Il ricorso deve essere depositato entro 60 giorni dalla notifica presso la Corte di Giustizia Tributaria competente. È opportuno chiedere la sospensione dell’atto per evitare l’avvio di procedure esecutive. Il giudice potrà sospendere l’esecuzione se ravvisa il fumus boni iuris (seria probabilità di vittoria) e il periculum in mora (danno grave e irreparabile).

3.3 Soluzioni stragiudiziali e alternative

Oltre al ricorso, esistono strumenti per chiudere o ridurre il contenzioso:

  • Accertamento con adesione (D.Lgs. 218/1997): consente di definire l’accertamento con il pagamento dell’imposta e della sanzione ridotta a 1/3, evitando il giudizio. È consigliabile quando gli elementi in possesso del Fisco sono difficili da confutare.
  • Conciliazione giudiziale: durante la causa, le parti possono trovare un accordo con riduzione della sanzione a 1/3 e rinuncia parziale agli interessi. La conciliazione evita l’appello.
  • Rateizzazione dei debiti iscritti a ruolo: se l’imposta non è contestabile, è possibile chiedere la rateazione alla riscossione (art. 19 DPR 602/1973).

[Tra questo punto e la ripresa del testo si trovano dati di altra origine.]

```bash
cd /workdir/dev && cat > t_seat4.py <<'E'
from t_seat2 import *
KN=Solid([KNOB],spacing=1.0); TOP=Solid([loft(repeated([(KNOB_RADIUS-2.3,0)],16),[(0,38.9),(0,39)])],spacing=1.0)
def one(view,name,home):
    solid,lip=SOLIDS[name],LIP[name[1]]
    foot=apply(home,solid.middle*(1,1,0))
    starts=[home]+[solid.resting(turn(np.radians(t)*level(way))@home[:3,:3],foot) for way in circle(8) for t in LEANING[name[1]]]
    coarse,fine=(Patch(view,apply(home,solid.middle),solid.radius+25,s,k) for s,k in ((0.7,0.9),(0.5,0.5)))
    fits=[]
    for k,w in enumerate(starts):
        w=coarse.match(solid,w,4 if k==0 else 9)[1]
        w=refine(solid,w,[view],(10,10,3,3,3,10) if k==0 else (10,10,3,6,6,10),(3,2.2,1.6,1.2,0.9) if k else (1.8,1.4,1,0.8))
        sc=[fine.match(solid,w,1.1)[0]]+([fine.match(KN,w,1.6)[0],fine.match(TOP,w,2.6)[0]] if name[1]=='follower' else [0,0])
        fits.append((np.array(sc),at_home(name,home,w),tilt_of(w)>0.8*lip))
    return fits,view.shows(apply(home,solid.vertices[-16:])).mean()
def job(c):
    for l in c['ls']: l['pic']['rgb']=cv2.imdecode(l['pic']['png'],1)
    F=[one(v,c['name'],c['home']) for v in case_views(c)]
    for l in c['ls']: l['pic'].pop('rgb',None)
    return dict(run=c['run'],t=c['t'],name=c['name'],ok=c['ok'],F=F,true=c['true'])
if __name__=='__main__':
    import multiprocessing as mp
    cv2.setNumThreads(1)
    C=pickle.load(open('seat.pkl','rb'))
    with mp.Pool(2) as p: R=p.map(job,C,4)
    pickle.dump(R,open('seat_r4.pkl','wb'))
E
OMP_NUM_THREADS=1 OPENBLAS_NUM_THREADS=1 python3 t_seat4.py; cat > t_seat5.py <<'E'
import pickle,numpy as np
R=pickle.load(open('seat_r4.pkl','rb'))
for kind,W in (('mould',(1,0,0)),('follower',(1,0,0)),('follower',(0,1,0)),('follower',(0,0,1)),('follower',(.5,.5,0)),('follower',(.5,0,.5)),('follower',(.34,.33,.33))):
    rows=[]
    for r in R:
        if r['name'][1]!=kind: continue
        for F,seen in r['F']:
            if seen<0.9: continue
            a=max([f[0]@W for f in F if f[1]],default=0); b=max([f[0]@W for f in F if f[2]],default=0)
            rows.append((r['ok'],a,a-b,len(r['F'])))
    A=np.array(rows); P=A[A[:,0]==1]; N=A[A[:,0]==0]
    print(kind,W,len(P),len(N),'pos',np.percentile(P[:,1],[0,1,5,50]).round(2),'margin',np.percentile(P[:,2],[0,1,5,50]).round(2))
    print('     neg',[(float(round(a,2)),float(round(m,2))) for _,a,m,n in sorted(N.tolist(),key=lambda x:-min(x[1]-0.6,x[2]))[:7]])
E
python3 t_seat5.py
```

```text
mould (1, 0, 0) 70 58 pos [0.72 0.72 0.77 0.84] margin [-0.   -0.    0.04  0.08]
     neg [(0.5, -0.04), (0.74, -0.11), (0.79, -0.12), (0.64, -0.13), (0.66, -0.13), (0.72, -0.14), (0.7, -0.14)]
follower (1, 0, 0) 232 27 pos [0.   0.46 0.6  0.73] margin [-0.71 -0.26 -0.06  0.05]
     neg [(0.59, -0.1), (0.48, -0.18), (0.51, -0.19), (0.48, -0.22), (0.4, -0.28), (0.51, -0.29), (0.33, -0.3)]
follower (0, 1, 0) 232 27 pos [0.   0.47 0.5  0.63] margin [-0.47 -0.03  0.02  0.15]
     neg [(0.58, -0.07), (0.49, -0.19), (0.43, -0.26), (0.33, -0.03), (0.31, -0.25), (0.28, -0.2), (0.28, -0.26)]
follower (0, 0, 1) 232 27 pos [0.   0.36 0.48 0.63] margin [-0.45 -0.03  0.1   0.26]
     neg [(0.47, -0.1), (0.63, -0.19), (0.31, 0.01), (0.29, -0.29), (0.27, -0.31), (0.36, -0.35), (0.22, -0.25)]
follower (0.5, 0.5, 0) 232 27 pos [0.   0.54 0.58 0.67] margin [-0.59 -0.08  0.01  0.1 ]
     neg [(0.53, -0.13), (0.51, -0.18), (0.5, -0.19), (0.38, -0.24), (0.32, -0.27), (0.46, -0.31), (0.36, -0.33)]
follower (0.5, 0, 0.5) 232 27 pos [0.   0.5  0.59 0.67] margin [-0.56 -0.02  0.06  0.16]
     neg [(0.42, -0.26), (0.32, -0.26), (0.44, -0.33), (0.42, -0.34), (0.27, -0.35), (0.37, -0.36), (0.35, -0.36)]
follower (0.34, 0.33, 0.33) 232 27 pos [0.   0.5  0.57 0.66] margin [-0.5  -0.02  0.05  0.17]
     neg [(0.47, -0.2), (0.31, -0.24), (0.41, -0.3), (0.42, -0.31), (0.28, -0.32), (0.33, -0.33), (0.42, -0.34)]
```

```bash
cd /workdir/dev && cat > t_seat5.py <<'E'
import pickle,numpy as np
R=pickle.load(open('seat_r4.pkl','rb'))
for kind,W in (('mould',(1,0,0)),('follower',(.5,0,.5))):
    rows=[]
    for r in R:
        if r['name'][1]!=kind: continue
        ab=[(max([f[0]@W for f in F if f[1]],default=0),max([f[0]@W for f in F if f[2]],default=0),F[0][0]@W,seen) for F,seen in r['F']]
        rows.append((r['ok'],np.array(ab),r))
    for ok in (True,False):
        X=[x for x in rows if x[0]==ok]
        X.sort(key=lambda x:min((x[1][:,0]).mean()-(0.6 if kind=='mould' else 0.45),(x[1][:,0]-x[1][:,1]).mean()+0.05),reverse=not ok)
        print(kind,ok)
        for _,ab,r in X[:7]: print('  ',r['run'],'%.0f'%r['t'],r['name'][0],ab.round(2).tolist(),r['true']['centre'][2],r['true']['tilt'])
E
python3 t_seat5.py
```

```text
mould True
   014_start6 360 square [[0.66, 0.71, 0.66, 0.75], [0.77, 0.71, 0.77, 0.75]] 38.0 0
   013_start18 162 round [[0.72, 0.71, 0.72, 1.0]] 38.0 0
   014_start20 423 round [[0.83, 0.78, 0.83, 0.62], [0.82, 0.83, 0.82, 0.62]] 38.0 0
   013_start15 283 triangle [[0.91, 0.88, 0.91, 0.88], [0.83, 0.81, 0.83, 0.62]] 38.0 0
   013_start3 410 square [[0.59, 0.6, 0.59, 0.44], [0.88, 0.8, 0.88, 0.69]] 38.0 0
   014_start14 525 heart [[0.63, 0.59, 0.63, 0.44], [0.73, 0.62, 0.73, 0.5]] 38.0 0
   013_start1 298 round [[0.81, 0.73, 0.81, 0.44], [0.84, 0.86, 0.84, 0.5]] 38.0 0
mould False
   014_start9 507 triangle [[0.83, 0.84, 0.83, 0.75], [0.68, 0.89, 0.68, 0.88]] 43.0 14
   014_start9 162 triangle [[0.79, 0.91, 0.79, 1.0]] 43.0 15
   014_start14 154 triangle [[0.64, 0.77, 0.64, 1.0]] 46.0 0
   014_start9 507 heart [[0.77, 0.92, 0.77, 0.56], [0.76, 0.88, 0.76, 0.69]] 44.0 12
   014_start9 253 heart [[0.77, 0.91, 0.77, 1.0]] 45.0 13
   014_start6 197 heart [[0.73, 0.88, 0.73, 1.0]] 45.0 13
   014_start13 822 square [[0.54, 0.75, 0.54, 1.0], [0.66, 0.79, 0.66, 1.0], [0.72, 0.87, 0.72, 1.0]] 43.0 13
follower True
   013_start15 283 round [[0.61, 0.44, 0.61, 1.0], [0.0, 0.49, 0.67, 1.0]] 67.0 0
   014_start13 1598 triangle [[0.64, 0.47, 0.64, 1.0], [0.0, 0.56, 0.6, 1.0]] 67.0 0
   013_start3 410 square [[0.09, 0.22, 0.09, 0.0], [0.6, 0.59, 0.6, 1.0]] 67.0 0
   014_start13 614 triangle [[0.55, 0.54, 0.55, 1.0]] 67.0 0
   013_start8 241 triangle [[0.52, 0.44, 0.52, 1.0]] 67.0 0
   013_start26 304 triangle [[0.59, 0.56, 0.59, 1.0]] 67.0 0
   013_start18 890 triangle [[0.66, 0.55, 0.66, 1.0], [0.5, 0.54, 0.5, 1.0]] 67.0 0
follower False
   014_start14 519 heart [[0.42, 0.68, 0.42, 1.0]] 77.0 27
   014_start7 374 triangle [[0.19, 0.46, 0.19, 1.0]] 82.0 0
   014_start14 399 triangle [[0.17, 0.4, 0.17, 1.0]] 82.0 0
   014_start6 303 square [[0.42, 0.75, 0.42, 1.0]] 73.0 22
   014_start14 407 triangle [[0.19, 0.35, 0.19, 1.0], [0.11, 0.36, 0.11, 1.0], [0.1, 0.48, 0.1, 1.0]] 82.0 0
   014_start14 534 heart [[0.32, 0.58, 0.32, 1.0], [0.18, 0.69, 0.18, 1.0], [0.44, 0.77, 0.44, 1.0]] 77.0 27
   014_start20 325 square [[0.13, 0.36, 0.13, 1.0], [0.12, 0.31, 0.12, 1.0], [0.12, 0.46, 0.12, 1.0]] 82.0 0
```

Per importi elevati l’Agenzia può chiedere garanzie ipotecarie.
  • Crisi da sovraindebitamento e piani del consumatore: l’erede in stato di insolvenza può accedere agli strumenti della L. 3/2012 (piano del consumatore, accordo di ristrutturazione) con l’assistenza di un gestore della crisi. L’Avv. Monardo, quale gestore e professionista fiduciario di un OCC, può proporre un piano che preveda il pagamento parziale dei debiti fiscali con falcidia delle sanzioni.
  • Transazione fiscale: per imprese o professionisti in crisi, si può proporre una transazione fiscale nell’ambito del concordato preventivo o degli accordi di ristrutturazione. Dal 2021 la transazione fiscale è estesa anche ai debiti per imposta di successione.
  • Rottamazione/definizione agevolata: dal 2026 la legge di bilancio ha introdotto la rottamazione‑quinquies per i ruoli affidati all’agente della riscossione fino al 2023. Tuttavia sono esclusi i debiti derivanti da attività di accertamento e non possono essere definiti i tributi d’atto come l’imposta di successione . Pertanto, salvo riaperture, la rottamazione non si applica alle imposte di successione; si può utilizzare solo per sanzioni quadro RW e IVIE/IVAFE iscritte a ruolo entro il 2023.

3.4 Prevenzione: come evitare accertamenti

La miglior difesa è la prevenzione. Alcuni consigli pratici:

  • Pianificare la successione: redigere un testamento che indichi la legge applicabile (professio iuris) e distribuisca equamente i beni può evitare contenziosi. Valutare l’uso di trust, fondazioni o patti di famiglia per proteggere il patrimonio.
  • Verificare la residenza fiscale: chi vive all’estero deve dimostrare l’effettività della propria residenza per evitare contestazioni di esterovestizione. Mantieni documenti di domicilio, contratti di lavoro, iscrizione all’AIRE, spese ordinarie all’estero.
  • Monitorare i conti esteri: se erediti un conto corrente o titoli esteri, provvedi a registrare il movimento e indicarlo nel quadro RW. Anche se sei solo delegato, devi dichiarare l’esistenza del conto .
  • Valutare le imposte patrimoniali: calcola correttamente IVIE e IVAFE usando i valori catastali o di mercato . Conserva le ricevute delle imposte patrimoniali pagate all’estero per il credito d’imposta.
  • Pagare nei termini: l’imposta autoliquidata va pagata entro 90 giorni dalla scadenza per presentare la dichiarazione. Le rate devono essere pagate puntualmente; la mancanza di una rata fa decadere dal beneficio .
  • Ricorrere al ravvedimento operoso: se ti accorgi di aver commesso un errore prima di un accertamento, regolarizza spontaneamente. La sanzione per omessa dichiarazione quadro RW può scendere fino a 1/10 del minimo.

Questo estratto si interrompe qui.